I sort of made up a relatively fake sugarless espresso banana muffin recipe because I know I’m gonna need something to get me through the sugar cravings and a touch of espresso is just a fantastic thing for a pregnant coffee addict like myself. I originally found this recipe while scrolling yahoo last night and ruined its intentions this afternoon. and if you have anything else healthy and reminiscent of cookies and would like to pass it along, help a hungry mom out.

I made these two ways because my husband is a normal eater.

The trying to be healthy pregnant girl version:

4- 5 very ripe large bananas (1 1/2 cups), mashed well (I used frozen ones because I think they get sweeter)
1 large egg, at room temperature
2 tablespoons of plain Greek yogurt
The rest of the morning’s coffee (about 1/4-1/2 cup which is MUCH more than I was supposed to use BUT I’m REALLY tired)
1 teaspoon vanilla extract
1 tablespoon (probably more actually, I’m liberal when it comes to coffee intake) ground coffee
1/3 cup melted coconut oil (or melted butter)
Honey: (wish I could tell you how much I used but i just put a bunch in and I think it really helped balance the lack of elasticity in the almond flour but I could be making that up.)  I used local honey because we bought a whole bunch of it with the hopes of protecting ourselves from allergies and its taste is only suitable in baked goods.
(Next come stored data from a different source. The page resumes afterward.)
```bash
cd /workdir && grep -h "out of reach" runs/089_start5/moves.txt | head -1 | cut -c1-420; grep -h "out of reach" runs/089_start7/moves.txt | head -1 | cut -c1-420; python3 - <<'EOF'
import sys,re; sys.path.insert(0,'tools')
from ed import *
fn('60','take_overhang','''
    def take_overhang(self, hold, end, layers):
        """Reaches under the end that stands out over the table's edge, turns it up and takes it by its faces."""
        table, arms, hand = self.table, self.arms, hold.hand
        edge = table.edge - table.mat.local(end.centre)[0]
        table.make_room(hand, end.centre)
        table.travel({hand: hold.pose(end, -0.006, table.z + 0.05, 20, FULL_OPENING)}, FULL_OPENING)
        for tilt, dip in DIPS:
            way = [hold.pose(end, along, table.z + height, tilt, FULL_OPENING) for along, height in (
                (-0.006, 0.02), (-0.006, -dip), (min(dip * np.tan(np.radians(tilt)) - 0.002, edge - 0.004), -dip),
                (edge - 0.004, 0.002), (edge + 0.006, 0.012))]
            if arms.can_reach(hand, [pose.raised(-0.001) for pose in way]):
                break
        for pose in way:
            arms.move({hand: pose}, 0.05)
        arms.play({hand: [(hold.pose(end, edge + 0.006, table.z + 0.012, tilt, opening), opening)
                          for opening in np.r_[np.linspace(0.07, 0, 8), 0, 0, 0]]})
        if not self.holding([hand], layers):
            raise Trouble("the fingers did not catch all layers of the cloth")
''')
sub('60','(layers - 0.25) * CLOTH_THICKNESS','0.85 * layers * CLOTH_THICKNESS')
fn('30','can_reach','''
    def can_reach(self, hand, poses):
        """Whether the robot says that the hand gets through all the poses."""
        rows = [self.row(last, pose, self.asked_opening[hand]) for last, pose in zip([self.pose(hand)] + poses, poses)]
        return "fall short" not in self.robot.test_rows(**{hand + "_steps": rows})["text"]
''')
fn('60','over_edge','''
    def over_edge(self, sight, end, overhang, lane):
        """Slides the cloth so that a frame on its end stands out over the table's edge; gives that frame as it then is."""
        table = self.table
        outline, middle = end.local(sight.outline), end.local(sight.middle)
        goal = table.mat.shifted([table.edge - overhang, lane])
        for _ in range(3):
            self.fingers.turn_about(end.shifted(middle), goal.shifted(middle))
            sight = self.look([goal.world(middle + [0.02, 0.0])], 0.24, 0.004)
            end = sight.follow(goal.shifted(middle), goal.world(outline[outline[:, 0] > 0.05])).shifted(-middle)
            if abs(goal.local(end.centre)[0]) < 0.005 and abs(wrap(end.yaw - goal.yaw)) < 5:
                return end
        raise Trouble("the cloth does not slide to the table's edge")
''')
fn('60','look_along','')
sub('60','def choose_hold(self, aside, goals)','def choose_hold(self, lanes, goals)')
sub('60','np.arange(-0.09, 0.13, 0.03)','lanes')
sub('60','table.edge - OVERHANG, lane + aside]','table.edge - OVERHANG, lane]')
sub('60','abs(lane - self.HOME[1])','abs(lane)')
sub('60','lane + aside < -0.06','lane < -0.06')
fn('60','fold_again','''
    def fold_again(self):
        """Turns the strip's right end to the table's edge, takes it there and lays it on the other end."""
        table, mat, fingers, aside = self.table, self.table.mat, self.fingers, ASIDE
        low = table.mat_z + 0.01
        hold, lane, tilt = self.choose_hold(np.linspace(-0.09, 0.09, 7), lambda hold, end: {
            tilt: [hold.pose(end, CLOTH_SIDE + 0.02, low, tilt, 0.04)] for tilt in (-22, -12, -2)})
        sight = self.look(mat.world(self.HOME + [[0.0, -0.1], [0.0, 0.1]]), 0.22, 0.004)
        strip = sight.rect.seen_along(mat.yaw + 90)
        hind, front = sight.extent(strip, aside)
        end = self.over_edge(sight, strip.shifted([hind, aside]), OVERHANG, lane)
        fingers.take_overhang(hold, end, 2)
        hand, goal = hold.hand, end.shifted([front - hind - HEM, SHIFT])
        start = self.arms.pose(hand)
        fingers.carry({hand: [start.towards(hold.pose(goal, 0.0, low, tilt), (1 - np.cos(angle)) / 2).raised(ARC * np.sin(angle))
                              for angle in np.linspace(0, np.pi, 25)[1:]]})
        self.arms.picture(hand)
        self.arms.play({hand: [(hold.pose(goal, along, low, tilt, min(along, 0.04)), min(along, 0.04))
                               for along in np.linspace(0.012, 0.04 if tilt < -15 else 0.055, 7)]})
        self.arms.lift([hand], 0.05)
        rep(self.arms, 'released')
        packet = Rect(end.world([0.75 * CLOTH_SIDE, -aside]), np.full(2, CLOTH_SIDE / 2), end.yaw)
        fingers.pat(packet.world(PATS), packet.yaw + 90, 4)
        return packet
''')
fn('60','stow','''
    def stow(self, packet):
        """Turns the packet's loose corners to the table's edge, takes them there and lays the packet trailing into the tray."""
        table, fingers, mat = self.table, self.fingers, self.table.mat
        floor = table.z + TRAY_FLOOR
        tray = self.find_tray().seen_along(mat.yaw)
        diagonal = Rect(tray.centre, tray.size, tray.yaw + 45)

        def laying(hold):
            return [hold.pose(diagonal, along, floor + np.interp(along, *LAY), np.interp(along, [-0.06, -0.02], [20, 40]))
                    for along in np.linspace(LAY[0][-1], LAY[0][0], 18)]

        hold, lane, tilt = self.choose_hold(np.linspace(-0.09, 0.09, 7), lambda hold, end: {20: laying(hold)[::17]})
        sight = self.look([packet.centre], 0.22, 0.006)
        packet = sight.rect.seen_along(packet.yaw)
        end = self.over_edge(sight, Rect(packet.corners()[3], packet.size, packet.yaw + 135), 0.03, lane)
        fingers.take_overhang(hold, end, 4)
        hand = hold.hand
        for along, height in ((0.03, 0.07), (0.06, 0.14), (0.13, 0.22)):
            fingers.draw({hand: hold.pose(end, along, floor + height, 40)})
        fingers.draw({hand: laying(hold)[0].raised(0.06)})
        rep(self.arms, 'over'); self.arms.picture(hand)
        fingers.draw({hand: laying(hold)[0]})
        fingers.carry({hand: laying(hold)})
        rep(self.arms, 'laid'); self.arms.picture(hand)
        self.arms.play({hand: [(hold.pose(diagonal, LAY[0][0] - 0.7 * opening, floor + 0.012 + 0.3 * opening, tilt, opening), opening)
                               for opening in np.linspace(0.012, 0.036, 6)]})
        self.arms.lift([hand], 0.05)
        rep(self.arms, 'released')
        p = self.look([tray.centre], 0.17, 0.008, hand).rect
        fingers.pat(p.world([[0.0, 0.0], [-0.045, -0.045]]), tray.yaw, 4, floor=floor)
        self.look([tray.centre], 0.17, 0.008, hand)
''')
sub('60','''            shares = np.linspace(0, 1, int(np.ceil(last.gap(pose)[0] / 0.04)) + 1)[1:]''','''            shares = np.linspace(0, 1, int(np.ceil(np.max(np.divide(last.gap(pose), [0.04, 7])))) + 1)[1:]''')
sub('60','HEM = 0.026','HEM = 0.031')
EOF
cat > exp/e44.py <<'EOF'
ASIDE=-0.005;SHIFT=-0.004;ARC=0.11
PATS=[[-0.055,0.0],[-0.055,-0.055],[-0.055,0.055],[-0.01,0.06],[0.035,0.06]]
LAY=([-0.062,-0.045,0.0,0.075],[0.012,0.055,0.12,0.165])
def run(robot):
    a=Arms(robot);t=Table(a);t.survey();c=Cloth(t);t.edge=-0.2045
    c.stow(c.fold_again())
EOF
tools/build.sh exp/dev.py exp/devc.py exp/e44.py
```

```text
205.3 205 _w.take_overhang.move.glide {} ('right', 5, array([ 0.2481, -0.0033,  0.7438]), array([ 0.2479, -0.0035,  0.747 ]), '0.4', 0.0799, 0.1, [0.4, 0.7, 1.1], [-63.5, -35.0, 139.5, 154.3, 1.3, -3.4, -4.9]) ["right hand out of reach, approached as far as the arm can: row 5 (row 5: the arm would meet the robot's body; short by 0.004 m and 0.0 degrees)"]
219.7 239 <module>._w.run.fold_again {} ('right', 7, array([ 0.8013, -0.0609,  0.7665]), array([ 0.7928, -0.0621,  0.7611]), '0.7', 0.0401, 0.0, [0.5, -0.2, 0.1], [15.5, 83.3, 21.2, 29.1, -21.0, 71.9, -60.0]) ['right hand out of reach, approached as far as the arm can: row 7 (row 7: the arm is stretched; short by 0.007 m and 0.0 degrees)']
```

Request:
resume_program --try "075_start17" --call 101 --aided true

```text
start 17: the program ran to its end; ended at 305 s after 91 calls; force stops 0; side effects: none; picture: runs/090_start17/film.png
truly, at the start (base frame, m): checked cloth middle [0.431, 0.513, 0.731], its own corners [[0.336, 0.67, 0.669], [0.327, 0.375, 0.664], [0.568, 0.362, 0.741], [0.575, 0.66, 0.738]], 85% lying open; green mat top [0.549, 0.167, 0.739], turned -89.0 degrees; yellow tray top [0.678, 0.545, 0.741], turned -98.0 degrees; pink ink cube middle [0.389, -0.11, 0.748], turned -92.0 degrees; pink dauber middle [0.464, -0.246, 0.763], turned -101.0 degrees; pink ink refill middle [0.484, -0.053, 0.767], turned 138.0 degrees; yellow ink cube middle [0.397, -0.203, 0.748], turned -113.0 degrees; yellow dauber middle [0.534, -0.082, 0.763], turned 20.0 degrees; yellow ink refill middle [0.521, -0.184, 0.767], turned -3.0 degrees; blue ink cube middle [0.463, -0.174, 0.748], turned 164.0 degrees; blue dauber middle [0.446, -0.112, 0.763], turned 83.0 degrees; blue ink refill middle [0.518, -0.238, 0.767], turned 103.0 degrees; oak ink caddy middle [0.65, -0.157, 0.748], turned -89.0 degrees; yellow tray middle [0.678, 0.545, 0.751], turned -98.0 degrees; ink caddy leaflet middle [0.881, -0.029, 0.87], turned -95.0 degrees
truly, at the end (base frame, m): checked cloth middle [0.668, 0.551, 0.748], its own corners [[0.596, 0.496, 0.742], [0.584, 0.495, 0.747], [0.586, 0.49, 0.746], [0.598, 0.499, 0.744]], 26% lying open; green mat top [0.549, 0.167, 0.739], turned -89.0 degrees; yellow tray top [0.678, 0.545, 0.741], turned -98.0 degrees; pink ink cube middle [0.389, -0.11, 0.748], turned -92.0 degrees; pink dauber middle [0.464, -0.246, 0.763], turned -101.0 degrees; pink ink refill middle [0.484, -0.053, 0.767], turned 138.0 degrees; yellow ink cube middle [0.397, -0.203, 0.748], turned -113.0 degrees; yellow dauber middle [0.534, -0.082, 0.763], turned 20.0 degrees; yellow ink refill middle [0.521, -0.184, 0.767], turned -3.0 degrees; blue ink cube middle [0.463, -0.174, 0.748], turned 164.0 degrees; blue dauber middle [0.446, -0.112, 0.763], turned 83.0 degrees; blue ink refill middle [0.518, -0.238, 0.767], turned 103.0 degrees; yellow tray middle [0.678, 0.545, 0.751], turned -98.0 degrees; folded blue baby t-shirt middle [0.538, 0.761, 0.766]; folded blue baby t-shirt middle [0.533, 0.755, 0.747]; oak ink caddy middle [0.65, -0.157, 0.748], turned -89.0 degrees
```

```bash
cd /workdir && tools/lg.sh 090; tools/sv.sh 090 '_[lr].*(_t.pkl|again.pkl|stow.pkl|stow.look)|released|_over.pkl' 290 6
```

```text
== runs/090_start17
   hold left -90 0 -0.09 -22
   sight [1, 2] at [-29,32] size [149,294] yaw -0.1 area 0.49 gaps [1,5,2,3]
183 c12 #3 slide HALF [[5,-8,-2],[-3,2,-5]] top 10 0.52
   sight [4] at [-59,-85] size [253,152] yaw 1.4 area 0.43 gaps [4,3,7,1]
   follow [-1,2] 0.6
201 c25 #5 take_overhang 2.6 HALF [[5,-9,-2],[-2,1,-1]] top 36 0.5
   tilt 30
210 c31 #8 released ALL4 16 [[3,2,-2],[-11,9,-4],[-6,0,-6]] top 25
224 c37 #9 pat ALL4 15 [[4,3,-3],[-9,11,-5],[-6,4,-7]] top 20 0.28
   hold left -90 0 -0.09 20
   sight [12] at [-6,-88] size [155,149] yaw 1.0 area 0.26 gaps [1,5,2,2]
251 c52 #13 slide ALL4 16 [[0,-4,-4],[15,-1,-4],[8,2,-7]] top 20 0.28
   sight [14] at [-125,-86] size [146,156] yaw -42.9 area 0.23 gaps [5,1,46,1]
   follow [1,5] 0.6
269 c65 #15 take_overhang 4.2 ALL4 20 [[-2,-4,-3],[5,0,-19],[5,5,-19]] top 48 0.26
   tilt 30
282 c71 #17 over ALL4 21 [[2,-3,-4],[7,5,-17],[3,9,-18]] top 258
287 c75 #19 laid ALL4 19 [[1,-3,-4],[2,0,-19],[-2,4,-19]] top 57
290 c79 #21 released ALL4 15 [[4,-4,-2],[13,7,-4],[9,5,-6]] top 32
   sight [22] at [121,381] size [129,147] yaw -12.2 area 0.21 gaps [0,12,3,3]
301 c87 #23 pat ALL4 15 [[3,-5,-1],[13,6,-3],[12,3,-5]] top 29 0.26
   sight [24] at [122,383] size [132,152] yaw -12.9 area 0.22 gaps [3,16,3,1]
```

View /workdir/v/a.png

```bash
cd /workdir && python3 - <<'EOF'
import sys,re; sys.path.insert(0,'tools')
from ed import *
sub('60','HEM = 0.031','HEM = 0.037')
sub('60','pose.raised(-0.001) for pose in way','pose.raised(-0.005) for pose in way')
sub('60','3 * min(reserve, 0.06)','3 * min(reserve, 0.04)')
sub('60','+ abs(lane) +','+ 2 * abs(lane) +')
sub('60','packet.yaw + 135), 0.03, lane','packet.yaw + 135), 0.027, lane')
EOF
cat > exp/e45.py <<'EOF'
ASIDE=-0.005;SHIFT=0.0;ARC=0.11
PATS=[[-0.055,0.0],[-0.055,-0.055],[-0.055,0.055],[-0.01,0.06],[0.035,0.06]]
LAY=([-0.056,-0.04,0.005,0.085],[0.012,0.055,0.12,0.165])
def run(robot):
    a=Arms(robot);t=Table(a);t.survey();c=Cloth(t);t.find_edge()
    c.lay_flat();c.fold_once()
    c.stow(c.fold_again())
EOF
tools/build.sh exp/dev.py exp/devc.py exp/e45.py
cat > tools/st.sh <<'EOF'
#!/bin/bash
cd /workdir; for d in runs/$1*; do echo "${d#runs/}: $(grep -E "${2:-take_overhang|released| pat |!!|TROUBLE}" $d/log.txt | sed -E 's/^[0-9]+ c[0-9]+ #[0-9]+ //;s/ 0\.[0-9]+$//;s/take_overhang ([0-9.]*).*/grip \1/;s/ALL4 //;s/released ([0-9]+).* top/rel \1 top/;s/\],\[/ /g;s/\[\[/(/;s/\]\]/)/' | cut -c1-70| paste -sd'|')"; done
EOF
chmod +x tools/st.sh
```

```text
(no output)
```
Use whatever honey you like, and I hope the bees that made yours had access to pollinate plants other than Western PA weeds.

1 1/2 cup almond flour
1 teaspoon baking soda
1/2 teaspoon sea salt

 

I have zero baking ability so I just mixed all the wet ingredients and then put in the dry ones and it worked. There is probably a more skillful way of going about it, but I am entirely too impatient to read directions.

Bake for 10 minutes at 350. Be sure to keep an eye on the kids during this time because if they are anything like mine, they will be eating mud and they will be doing it too close to the road. 

AND LET IT ALSO BE KNOWN THAT ON MARCH 31, 2014 I DID NOT BURN WHAT I PUT INTO THE OVEN.

Taste Test: In all honesty, I really very much enjoy them but they are not nearly as sweet as a PopTart, which is a little bit of a dagger in my pregnant heart, but they got me through the afternoon in a big way. Honey butter makes them much better. I’ve had 4. 

 

For Jim or someone who wants something sweeter. Add some butter (1/4 cup??) and some sugar. Use normal flour.

 

If you hate them, you can be like me and blame everything on this pregnancy.

Happy Spring! I think for real this time!!!!